Aujourd’hui comme hier les petites filles fabriquent de jolis tapis à touristes dans les usines de Casa et d’ailleurs.
Aujourd’hui comme hier les prisons sont un no man’s land où la torture est de règle.
Aujourd’hui comme hier, plus de 50 % des enfants de familles pauvres (dont une grande majorité de filles) sont analphabètes.

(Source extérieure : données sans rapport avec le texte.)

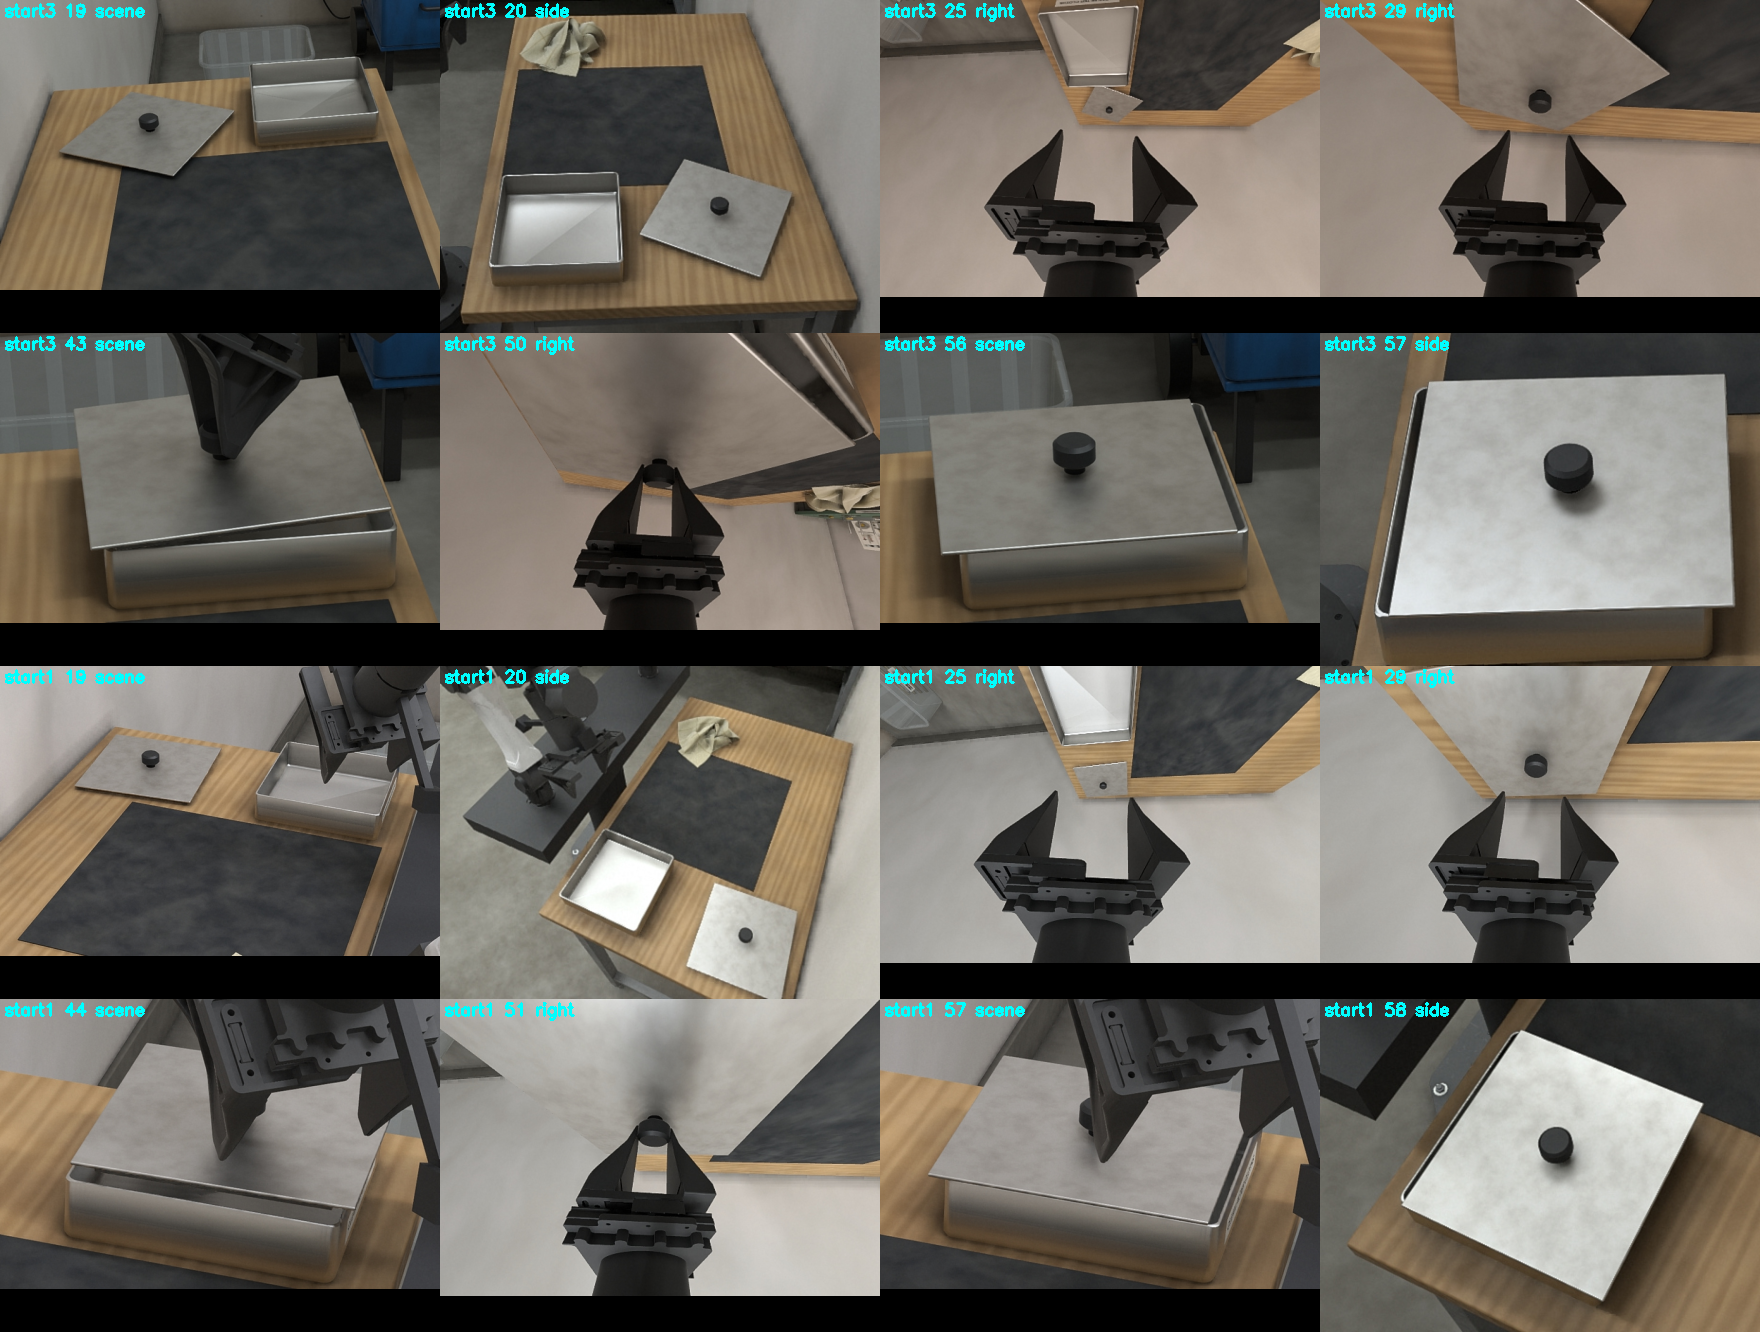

Aujourd’hui plus qu’hier, puisque les islamistes ont conquis 9 sièges, l’ordre moral s’impose et les femmes se promènent de moins en moins librement dans les rues des villes : le port du voile, peu répandu dans les grandes villes il n’y a encore qu’une dizaine d’années, s’inscrit de plus en plus dans les mentalités (C’est moi ou l’islamisme au pouvoir, sous-entend d’ailleurs Hassan aux démocraties qui voudraient lui donner des leçons de civisme…)
Aujourd’hui comme hier, les Marocain(e)s sont à l’écoute des seules vraies nouvelles pouvant modifier leur quotidien : les infos sur l’état de santé du roi…
Aujourd’hui comme hier, les riches s’enrichissent (l’argent des privatisations, entre autres, est très volatil) et les pauvres désespèrent.
Aujourd’hui comme hier, la police est omniprésente et extrêmement bien renseignée…
Aujourd’hui comme hier, les dirigeants politiques français (Chirac, Fabius, Pasqua, Rocard, et tant d’autres…) se font offrir des séjour à la Mamounia (hôtel de très grand luxe à Marrakech).
Aujourd’hui comme hier, la démocratie Hassanienne se porte bien.